Jan 1, 2011

It's a new day, a new beginning...

My all time favorite quote (paraphrased) -

"It's a new day, a new beginning. You can't change what happened yesterday. You can only learn from it and move forward."
(M. Scott Peck, The Road Less Traveled)
Our family had nothing earth-shattering happen this year. Yay for us - it's been awhile. It's so much easier to review a year that has gone well, that has been prosperous, that has seen good health and good decisions.

In reviewing my year, I know I have a few things I need to change and/or work on. Although I've improved dramatically, I still need to work more on not offering my daughter advice - on finances, on her love life, on how she raises Mr. B. She's a responsible adult and I need to treat her that way. On the other hand, I do need to come to an agreement with her -- don't tell me your problems and then get upset if I give advice. It's an easy fix. If you don't want advice, don't tell me the problems. I'm your mom. I love you and I want to fix things for you. It's the way I am.

I had a small scare this year in regards to my son. I'm not going to give details. I will just say to him, I love you and I still worry about you, but I do have faith in you. Enough said.

My husband has worked so much this year, but finally it seems to be work he loves, rather than work forced on him, so I'm OK with that. He is good about trying to find a bit of balance between work and family, especially since he is Mr. B's only dependable male role model and there's an obligation of time and energy that goes along with that. He does well to meet that obligation and I do appreciate that about him.

My beloved Mr. B. has grown up so much this past year. He's almost 5 years old now, and has an old, wise personality. He's not a quiet child - not noisy, but very, very talkative, and that can be difficult when he's with me 10 hours a day, but then I just stop and think that come September he will be in school and my time and role in his life will change dramatically. This little boy adds a lot of laughter, giggles, and fun to my life, and I'm grateful for that. I didn't have time to enjoy all this with my own kids (or I didn't realize how precious my time with them was or how quickly it would go by!), so I remind myself daily to enjoy my time with Mr. B. I am so very grateful he is in my life.

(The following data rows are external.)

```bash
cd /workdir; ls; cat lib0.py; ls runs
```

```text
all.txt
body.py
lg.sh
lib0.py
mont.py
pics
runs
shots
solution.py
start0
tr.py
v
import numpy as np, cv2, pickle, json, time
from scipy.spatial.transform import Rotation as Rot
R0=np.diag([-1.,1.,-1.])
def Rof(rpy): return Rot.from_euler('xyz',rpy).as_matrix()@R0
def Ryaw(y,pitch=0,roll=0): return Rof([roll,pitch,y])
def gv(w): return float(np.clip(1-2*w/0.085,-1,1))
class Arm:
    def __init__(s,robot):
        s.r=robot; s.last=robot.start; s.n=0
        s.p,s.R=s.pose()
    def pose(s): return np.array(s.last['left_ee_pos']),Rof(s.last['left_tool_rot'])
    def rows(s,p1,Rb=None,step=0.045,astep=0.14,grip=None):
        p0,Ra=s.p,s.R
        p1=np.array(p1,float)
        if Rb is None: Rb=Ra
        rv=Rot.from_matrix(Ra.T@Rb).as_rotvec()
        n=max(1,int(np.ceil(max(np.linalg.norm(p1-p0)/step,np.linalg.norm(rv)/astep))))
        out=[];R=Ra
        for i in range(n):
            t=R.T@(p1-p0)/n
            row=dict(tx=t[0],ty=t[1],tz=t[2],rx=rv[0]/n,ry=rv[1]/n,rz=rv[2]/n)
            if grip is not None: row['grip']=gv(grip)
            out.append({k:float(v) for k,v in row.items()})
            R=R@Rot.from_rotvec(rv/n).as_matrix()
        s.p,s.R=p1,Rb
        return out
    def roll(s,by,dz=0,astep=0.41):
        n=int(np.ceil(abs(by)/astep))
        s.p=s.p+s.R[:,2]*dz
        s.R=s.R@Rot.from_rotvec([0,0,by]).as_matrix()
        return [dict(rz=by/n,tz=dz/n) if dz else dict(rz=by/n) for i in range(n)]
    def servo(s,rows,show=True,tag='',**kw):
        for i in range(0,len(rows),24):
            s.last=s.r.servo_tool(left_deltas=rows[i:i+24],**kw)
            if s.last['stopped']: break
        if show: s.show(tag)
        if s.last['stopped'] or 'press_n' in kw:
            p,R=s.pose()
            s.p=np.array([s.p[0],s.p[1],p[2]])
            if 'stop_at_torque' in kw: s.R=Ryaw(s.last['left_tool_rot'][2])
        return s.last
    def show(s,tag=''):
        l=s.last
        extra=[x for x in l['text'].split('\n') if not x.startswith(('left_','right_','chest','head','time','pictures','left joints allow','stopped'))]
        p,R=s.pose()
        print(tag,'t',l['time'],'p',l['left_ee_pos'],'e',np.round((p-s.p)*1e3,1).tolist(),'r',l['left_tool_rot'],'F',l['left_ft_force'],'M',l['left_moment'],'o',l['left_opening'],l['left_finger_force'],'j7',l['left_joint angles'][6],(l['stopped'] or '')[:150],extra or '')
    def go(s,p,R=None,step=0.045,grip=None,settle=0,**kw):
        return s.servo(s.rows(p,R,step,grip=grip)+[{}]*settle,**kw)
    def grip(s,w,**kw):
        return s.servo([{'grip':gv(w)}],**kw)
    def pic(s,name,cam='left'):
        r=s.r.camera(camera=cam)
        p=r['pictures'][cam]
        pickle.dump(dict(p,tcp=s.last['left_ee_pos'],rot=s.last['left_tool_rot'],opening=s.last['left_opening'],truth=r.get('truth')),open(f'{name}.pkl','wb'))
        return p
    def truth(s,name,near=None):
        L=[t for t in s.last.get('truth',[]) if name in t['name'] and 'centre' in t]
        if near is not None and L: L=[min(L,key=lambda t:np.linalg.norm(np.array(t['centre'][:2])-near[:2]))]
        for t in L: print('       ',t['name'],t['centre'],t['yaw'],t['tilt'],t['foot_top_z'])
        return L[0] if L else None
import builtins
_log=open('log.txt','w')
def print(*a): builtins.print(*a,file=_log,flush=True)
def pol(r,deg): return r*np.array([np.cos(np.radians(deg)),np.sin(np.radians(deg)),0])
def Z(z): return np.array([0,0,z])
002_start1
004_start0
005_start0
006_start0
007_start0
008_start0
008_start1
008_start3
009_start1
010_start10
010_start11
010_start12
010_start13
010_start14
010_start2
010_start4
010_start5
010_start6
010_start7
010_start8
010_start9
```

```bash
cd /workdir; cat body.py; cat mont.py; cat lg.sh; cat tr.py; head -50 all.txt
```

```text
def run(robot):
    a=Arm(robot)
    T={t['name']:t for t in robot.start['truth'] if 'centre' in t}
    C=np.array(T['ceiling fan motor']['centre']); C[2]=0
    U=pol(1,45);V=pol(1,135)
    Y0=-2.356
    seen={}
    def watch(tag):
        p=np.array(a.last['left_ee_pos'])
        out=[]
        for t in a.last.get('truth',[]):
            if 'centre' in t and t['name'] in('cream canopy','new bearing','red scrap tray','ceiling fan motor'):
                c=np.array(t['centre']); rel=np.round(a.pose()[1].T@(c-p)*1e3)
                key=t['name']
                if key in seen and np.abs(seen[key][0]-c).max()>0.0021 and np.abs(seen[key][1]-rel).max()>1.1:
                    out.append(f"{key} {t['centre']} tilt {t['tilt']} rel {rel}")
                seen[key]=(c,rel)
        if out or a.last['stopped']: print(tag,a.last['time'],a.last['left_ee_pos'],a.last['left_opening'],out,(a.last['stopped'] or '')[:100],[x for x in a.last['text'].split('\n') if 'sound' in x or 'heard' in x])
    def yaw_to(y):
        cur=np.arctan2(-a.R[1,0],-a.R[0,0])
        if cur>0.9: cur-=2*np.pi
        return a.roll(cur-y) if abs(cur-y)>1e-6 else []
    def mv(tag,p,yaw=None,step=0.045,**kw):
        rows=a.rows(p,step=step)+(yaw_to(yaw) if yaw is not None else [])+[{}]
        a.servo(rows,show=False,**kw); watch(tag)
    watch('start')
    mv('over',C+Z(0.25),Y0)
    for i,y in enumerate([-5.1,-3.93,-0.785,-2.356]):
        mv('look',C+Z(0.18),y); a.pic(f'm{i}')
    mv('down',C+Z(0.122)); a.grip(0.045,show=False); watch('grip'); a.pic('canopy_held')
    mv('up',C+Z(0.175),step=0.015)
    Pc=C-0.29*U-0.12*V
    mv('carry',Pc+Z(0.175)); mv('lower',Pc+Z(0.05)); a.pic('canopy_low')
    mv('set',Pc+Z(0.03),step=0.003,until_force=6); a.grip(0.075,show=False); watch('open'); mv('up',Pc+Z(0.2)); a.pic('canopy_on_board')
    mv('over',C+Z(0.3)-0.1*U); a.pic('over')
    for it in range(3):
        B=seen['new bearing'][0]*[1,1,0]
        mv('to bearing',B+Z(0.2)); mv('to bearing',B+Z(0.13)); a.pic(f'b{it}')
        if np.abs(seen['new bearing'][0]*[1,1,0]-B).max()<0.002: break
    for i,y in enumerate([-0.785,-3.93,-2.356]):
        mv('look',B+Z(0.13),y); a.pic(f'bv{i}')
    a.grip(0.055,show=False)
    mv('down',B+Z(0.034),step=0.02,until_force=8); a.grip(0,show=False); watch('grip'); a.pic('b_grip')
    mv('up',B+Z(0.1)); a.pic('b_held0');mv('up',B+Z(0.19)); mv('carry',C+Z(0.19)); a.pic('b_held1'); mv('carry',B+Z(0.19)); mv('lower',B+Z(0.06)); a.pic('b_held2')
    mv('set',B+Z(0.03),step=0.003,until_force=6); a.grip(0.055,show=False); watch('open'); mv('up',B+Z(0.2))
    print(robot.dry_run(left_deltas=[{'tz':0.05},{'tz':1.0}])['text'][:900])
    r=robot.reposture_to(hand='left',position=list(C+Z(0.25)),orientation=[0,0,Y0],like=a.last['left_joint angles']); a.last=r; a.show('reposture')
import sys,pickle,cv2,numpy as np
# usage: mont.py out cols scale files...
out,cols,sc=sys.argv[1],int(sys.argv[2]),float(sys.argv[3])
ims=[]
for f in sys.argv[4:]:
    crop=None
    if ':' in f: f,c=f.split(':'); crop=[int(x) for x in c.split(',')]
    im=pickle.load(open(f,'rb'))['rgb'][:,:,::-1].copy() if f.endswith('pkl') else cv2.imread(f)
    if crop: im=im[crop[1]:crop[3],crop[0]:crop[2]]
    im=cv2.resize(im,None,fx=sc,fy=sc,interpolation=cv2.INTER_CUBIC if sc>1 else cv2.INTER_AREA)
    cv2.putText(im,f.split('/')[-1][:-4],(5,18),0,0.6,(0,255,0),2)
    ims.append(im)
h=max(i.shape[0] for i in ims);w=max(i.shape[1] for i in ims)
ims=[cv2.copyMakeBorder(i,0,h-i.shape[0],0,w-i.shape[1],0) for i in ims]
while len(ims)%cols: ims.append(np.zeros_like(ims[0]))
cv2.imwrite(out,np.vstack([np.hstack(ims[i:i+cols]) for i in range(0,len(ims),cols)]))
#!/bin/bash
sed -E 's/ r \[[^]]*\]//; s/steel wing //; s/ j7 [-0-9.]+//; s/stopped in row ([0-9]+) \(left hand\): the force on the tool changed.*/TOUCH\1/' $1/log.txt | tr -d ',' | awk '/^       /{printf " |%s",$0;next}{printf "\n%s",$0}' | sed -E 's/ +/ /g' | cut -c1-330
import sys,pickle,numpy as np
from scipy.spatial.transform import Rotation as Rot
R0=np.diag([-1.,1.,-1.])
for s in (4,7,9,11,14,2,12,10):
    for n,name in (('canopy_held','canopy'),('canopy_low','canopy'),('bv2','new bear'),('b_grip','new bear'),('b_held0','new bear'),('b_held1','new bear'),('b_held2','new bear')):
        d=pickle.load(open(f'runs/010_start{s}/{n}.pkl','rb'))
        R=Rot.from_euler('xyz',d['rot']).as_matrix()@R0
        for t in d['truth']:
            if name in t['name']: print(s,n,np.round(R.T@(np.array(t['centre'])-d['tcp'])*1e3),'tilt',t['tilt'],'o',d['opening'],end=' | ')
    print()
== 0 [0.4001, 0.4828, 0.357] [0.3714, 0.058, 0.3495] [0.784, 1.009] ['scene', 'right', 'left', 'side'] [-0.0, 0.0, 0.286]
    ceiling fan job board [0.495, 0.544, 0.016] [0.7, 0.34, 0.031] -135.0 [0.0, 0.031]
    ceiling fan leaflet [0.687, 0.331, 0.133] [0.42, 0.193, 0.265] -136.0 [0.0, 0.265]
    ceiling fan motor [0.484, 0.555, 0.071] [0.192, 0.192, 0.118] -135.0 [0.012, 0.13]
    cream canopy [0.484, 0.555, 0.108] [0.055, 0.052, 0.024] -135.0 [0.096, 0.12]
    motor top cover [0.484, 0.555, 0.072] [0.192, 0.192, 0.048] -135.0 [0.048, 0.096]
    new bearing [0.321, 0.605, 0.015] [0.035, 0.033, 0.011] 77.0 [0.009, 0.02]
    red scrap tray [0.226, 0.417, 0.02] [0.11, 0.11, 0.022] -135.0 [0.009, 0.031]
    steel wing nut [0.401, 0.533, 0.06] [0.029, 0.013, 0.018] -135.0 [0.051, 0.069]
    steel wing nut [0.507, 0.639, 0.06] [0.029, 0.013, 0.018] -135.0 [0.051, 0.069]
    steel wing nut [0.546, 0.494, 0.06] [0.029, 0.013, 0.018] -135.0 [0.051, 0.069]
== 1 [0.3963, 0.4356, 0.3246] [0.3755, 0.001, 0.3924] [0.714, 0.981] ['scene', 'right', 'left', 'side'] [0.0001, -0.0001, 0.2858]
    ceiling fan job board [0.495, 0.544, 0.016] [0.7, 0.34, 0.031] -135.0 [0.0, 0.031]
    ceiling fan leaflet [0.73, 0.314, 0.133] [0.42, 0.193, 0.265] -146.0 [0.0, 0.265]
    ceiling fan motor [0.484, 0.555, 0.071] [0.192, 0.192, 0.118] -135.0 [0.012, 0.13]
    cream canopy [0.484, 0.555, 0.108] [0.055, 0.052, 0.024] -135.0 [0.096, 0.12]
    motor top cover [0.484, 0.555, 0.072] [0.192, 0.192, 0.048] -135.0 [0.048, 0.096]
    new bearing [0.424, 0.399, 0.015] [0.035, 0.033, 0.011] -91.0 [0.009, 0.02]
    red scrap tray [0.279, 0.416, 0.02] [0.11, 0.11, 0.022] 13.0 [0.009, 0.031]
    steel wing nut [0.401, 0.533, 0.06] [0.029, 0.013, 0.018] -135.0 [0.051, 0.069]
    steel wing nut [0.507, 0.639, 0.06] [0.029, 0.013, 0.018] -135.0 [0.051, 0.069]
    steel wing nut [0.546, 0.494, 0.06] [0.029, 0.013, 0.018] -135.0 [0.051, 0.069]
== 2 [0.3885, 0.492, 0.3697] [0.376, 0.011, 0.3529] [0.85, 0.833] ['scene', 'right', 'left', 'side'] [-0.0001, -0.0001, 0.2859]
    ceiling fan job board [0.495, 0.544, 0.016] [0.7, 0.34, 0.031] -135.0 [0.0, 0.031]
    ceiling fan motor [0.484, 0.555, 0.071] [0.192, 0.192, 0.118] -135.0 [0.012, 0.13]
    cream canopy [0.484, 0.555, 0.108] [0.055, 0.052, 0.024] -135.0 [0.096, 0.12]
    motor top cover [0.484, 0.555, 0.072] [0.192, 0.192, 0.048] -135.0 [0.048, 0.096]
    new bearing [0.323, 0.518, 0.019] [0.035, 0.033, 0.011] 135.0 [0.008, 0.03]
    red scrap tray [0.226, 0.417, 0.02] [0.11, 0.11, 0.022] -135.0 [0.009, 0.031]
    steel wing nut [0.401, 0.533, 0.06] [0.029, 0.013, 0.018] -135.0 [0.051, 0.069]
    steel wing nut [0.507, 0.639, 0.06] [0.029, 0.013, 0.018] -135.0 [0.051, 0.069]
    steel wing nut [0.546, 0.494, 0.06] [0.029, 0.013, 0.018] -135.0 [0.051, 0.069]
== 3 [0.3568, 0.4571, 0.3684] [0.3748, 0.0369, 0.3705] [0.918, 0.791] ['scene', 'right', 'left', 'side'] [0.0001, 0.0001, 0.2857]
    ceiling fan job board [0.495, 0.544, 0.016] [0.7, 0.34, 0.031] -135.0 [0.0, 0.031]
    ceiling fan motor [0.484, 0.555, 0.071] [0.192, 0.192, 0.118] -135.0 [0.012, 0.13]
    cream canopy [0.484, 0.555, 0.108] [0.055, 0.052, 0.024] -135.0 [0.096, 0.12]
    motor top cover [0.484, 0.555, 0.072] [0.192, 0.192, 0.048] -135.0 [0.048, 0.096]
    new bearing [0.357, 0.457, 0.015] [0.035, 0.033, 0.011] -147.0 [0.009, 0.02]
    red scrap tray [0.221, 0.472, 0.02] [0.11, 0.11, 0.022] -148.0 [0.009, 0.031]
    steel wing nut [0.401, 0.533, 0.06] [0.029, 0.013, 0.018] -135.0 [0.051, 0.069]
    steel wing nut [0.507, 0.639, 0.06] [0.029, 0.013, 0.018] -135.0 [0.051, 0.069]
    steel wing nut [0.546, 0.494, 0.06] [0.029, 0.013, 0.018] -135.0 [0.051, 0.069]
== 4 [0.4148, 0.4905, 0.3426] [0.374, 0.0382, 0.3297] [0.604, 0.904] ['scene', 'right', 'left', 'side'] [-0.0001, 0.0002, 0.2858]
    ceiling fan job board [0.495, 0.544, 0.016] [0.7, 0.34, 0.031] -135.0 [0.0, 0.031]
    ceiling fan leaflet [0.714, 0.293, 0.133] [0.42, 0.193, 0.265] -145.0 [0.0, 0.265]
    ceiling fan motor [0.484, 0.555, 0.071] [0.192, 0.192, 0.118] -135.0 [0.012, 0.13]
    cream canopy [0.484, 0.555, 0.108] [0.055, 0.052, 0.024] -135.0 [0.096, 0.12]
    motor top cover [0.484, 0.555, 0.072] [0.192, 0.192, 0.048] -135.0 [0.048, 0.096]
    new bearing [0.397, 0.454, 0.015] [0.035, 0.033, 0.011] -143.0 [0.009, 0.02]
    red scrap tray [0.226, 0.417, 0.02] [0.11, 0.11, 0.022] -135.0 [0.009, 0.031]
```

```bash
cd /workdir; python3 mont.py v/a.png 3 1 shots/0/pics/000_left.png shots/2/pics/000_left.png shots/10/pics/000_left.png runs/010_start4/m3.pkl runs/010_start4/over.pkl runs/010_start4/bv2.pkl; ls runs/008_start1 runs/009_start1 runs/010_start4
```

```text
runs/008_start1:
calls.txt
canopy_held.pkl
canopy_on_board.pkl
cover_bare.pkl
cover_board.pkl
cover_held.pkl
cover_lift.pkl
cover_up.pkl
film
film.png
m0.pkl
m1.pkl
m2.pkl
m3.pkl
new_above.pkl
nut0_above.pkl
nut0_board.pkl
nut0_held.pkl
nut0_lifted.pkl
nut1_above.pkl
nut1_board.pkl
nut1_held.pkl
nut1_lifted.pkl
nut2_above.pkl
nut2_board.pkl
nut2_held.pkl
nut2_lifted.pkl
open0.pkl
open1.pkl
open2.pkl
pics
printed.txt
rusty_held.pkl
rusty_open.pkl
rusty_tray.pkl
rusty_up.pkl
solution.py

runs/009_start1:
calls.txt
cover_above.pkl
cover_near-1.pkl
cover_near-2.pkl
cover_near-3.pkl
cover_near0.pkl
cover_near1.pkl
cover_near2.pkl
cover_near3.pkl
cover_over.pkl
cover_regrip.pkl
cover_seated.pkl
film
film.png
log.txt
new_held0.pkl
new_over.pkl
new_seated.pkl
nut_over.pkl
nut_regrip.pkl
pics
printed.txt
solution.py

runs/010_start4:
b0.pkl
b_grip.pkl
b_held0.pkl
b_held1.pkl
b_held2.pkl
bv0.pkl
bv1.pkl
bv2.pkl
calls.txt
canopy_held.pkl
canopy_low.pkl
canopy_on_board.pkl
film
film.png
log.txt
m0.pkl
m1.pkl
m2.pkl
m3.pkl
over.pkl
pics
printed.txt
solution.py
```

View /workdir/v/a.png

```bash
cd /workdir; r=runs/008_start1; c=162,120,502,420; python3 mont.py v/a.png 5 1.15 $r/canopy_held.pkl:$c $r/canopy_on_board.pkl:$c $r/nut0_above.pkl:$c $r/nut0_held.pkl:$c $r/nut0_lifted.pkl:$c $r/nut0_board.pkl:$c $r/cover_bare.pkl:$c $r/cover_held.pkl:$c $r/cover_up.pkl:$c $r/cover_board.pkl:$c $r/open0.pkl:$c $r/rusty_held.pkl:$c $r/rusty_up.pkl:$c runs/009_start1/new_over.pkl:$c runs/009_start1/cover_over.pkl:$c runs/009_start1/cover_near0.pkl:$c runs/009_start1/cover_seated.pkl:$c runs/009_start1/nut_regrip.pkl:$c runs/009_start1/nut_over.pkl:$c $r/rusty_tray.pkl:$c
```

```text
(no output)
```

For myself, I'm fairly happy with how my life is going right now. Isn't that a wonderful statement to be able to make? Oh, my house could be cleaner, my world could be better organized, and I could sew and quilt more than I do, but I'm quite happy with how things are overall. Jeff and I will celebrate our 33rd anniversary this year, and the man still makes me laugh and still makes my heart go pitter pat, and I believe I do the same for him. How lucky am I?  I do still miss my family and friends in New England, despite the fact we moved away 23 years ago! Like a plant's roots that stretch to get to water, my roots yearn to thrive once again on New England soil. Someday...

This year I hope to accomplish more in the sewing room and more in the garden. But that's about all the pressure I want to put on myself for now. I will continue to be involved in politics and would like to find somewhere local to volunteer - with an eye toward spending time with senior citizens that have no one visiting them or looking in on them.

As the old year fades, the new year is bright and fresh and offering all kinds of opportunities and challenges. My only New Year's Resolution is to take each day as it is handed to me and to be grateful for it, and to try to remember what is important and what is not, and act acccordingly.

A very happy New Year to you and yours. Thank you so much for taking precious time from your day to stop by my blog. I appreciate you, dear blog readers!

2 comments:

Karen said...

A very Happy New Year to you and yours, Joan. It's wonderful that you're so introspective... something I have to work on for myself. Hope 2011 is as wonderful as 2010 has been for you. Love you!

Na Na said...

Cutting the apron strings is always harder on the Mommie than it is on the child. (smile)

Trust that you raised your child right and now it's time to see her practice all she's learned. If she tells you her problems it's because she doesn't want to cut both apron strings, just one.

She wants to know you trust her to finally be a woman and at the same time you will still be there to listen and lean on for support when needed.

I hope my daughter never cuts both apron strings.